How to Build a Content Plan With Competitor Analysis
Learn how to turn competitor analysis data into a strategic content plan — from identifying rivals and auditing their content to mapping gaps and
Hareki Studio
Competitor Identification and Categorization Framework
Competitor analysis begins with identifying the right competitors. Direct competitors offer the same product or service; indirect competitors are different industry players vying for the same audience's attention. For content purposes, a third category must be added: content competitors. These are sites that rank for the same keywords and produce content on the same topics but sell entirely different products. A SaaS company's content competitor could be a media outlet blogging in the same space.
Semrush's Organic Competitors report lists the sites with the highest keyword overlap in search results.

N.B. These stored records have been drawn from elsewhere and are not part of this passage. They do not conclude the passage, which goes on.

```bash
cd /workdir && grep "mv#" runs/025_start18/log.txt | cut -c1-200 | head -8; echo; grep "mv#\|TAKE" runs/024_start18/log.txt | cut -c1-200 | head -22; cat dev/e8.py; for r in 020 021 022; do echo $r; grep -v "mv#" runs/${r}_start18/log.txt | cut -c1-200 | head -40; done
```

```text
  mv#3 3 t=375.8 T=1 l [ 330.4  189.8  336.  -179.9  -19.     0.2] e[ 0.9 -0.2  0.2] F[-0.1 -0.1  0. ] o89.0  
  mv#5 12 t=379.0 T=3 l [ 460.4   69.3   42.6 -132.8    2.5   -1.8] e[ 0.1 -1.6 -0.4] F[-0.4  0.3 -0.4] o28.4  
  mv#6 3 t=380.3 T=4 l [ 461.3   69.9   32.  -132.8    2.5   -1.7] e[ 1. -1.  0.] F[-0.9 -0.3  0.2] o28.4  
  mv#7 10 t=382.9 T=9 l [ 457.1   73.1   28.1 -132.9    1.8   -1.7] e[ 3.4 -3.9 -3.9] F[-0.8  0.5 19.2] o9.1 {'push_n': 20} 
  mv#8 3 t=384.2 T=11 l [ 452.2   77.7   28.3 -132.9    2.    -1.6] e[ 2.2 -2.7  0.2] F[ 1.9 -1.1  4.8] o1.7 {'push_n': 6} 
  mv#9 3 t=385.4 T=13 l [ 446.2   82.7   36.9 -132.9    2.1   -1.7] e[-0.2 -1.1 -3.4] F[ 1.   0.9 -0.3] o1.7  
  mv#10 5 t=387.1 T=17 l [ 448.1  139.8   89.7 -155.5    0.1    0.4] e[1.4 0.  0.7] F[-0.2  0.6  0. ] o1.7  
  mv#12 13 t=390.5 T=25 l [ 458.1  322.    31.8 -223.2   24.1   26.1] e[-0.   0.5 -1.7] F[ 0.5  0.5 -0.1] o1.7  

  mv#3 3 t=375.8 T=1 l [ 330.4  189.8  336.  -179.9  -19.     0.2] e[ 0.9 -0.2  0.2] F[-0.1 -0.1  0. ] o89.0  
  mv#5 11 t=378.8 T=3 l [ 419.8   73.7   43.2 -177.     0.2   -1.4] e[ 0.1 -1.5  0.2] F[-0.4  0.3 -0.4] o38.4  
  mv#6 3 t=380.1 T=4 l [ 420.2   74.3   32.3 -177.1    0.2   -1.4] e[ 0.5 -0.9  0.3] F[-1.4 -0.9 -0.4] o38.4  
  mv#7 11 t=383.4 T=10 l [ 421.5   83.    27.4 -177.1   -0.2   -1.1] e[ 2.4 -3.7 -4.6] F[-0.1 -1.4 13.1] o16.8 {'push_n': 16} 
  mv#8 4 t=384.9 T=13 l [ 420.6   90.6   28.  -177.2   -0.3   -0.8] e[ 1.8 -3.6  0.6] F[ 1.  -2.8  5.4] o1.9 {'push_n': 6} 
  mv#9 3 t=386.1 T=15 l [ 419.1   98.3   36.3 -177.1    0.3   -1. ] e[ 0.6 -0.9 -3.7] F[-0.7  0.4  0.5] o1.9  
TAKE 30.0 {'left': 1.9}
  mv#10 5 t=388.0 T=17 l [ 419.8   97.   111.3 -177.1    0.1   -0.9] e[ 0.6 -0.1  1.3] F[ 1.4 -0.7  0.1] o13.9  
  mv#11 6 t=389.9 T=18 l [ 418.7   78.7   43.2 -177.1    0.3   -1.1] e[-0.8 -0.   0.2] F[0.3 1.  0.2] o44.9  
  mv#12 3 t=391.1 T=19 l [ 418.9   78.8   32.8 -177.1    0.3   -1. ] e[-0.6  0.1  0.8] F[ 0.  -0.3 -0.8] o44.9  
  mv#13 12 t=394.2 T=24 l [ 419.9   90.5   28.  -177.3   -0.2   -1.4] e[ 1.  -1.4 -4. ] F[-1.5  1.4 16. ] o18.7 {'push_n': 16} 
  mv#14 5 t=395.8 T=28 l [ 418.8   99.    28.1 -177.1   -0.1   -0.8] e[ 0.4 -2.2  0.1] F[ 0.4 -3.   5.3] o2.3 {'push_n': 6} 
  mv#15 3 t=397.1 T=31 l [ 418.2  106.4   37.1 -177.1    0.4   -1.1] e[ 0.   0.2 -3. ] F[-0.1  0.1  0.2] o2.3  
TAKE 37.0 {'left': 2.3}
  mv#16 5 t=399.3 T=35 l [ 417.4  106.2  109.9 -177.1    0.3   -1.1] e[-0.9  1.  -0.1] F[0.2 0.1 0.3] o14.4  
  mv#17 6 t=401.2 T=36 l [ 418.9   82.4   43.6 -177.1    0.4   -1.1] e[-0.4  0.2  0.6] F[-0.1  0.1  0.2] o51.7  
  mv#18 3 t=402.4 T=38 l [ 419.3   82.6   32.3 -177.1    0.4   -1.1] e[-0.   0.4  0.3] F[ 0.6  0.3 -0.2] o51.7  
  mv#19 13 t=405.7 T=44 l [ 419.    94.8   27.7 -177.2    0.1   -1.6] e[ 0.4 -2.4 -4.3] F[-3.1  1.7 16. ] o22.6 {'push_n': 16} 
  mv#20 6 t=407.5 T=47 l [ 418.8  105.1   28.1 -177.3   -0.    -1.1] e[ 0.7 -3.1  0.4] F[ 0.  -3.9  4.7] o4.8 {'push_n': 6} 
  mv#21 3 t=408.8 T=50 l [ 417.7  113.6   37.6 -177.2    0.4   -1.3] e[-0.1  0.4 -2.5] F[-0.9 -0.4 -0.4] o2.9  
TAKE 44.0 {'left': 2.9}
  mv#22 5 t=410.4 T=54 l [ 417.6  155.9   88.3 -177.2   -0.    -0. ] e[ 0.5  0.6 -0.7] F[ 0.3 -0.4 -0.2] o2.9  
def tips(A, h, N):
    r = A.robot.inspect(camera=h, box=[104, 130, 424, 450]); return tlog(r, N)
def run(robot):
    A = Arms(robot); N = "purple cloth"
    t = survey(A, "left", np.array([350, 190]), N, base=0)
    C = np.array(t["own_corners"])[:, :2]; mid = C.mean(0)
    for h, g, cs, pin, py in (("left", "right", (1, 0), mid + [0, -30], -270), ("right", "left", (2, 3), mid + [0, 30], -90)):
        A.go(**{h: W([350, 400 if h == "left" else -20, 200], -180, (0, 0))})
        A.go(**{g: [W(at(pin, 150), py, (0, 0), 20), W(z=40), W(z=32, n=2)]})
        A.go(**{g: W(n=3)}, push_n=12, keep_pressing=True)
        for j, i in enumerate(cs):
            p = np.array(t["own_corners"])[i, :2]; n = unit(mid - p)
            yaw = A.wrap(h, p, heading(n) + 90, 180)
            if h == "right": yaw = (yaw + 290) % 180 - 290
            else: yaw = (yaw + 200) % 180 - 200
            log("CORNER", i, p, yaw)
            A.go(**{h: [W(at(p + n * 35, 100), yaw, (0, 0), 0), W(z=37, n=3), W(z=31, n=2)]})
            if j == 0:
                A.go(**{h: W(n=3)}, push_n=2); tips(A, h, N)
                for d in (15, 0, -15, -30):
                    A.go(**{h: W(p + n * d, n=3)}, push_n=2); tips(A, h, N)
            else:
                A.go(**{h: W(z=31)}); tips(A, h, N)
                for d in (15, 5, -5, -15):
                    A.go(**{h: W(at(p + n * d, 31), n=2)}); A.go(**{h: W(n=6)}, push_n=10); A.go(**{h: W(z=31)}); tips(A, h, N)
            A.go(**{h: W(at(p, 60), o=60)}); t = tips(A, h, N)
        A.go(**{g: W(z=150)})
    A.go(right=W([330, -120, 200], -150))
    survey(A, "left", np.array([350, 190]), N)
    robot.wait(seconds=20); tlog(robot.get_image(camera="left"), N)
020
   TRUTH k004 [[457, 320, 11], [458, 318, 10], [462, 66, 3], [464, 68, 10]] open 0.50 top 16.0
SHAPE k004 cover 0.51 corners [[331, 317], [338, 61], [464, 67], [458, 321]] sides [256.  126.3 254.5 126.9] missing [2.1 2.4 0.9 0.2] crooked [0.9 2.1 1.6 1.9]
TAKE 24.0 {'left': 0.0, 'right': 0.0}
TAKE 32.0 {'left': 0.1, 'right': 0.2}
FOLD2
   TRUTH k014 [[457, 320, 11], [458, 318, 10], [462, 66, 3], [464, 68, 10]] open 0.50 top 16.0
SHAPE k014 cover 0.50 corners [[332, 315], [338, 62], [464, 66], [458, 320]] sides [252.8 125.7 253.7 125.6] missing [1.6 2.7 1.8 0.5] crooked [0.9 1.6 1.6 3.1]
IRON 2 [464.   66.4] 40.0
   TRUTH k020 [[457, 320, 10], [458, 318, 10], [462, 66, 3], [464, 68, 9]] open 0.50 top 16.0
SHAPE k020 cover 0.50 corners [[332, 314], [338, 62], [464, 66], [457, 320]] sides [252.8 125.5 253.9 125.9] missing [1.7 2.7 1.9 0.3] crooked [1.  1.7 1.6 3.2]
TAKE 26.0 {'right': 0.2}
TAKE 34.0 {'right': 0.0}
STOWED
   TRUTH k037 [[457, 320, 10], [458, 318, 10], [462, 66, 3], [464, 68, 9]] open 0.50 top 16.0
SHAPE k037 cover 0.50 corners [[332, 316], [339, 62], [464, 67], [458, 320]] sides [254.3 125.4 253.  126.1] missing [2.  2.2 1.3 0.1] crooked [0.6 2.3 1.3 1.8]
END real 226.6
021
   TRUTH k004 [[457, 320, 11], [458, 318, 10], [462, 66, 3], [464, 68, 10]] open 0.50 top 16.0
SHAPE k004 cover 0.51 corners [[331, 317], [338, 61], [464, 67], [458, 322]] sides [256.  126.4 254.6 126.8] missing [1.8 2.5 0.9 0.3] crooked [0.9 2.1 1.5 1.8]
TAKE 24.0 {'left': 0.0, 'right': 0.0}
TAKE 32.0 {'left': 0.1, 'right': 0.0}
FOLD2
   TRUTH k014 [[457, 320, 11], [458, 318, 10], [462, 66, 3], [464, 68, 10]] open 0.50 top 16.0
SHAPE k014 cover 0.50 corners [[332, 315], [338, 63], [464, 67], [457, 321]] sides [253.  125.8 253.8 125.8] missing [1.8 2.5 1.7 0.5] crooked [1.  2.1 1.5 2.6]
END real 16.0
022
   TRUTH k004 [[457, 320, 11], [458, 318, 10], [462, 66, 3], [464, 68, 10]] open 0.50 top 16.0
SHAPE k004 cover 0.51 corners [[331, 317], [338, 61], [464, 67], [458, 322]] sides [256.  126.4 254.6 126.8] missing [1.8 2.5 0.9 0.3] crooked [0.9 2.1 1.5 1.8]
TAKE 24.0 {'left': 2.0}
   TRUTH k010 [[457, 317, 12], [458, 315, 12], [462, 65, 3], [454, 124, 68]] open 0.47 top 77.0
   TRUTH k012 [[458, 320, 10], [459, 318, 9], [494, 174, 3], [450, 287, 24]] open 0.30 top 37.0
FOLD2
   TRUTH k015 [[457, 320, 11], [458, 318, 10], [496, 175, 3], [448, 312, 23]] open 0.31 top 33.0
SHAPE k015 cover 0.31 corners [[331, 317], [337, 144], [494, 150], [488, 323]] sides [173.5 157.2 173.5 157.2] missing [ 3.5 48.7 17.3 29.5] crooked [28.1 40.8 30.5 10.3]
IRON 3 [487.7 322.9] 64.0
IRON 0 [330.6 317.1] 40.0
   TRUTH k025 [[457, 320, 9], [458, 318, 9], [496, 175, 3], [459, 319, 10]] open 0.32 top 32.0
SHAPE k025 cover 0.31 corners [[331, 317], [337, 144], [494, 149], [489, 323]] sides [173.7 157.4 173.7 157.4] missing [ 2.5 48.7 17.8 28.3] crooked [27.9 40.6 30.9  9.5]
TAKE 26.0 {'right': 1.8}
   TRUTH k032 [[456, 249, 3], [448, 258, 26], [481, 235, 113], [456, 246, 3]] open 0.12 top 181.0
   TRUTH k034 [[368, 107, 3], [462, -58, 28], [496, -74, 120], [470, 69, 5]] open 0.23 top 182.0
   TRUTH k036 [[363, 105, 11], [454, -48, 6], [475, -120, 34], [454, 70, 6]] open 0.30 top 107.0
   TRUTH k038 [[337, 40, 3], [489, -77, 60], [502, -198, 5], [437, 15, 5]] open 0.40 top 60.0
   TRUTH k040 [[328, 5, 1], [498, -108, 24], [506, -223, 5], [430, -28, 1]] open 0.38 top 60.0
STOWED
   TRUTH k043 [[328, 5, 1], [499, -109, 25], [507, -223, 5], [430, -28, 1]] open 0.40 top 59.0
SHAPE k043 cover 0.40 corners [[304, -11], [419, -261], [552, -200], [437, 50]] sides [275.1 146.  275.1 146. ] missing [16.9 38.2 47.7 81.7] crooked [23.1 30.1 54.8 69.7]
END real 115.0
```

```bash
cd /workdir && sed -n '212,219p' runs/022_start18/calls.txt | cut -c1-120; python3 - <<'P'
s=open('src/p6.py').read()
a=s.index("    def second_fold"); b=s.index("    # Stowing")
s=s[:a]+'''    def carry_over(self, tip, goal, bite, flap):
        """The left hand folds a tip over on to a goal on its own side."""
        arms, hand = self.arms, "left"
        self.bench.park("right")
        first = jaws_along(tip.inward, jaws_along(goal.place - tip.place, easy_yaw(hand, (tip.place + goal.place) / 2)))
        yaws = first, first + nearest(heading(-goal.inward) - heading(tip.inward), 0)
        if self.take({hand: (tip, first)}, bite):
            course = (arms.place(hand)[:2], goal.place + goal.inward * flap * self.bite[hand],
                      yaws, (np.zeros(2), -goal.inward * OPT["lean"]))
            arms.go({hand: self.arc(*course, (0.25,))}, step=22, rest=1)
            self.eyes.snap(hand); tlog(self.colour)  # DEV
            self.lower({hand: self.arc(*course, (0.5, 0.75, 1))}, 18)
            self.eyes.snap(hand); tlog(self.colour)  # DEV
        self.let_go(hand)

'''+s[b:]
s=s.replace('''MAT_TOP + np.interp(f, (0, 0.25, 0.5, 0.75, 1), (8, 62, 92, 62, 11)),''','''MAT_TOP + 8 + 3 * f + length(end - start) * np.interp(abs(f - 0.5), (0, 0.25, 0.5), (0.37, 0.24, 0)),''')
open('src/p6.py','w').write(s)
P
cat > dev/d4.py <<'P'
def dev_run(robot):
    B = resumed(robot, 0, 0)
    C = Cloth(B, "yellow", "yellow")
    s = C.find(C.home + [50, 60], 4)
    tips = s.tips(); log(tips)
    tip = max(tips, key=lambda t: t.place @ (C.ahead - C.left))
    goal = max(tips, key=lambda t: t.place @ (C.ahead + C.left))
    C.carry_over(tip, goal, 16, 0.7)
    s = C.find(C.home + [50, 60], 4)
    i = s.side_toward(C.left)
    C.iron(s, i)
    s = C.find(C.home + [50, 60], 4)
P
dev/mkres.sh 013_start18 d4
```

Similarweb reveals competitors' traffic sources and channel distribution. At Hareki Studio we build an analysis set of thirteen competitors for each client — five direct, three indirect, and five content competitors. This comprehensive approach uncovers not just intra-industry opportunities but cross-industry content openings as well.
Content Inventory Audit and Comparative Assessment
Pulling a competitor's content inventory is the first step toward understanding what they publish and how often. Crawling a competitor's site with Screaming Frog collects all URLs, titles, and meta descriptions. Exporting this data to a spreadsheet lets you classify content by type, calculate publishing frequency, and identify thematic focus areas.
A comparative assessment can be structured around five criteria: content depth, visual richness, freshness, engagement rate, and organic ranking performance. Scoring each competitor on these five dimensions gives you an objective view of your own position. The Ahrefs Content Explorer tool lists the most-shared and most-linked content on any given topic. This data helps you determine the quality threshold in your industry and build a strategy to exceed it.
Content Gap Analysis and Opportunity Map
Content gap analysis identifies topics your competitors cover but you have not addressed yet. The Ahrefs Content Gap feature lists keywords where multiple competitors rank but your site does not appear. This list directly shapes the priority order of your content plan. Gaps with high search volume and low difficulty scores are low-effort, high-return opportunities.
An opportunity map places these gaps into a strategic framework. With search volume on the vertical axis and production difficulty on the horizontal axis, four quadrants emerge: high volume / low difficulty (act now), high volume / high difficulty (long-term investment), low volume / low difficulty (quick wins), and low volume / high difficulty (skip for now). At Hareki Studio we build this matrix for every client and feed the first three months of the content plan from the "act now" quadrant.
Differentiation Strategies and Developing a Unique Angle
The ultimate goal of competitor analysis is not imitation but differentiation. Covering a topic more comprehensively, more recently, or from a more original angle is the primary path. The secondary path is format differentiation: if competitors produce text-heavy content, you can stand out by offering interactive tools, calculators, or video walkthroughs.
Developing a unique angle requires leveraging your brand's distinctive assets. Proprietary customer data, in-house expert perspectives, and your own case studies are differentiators that competitors cannot replicate. Thought leadership content — original industry theses, predictions, and frameworks — transforms your brand from a content source into an authority. These pieces naturally attract more backlinks and social shares.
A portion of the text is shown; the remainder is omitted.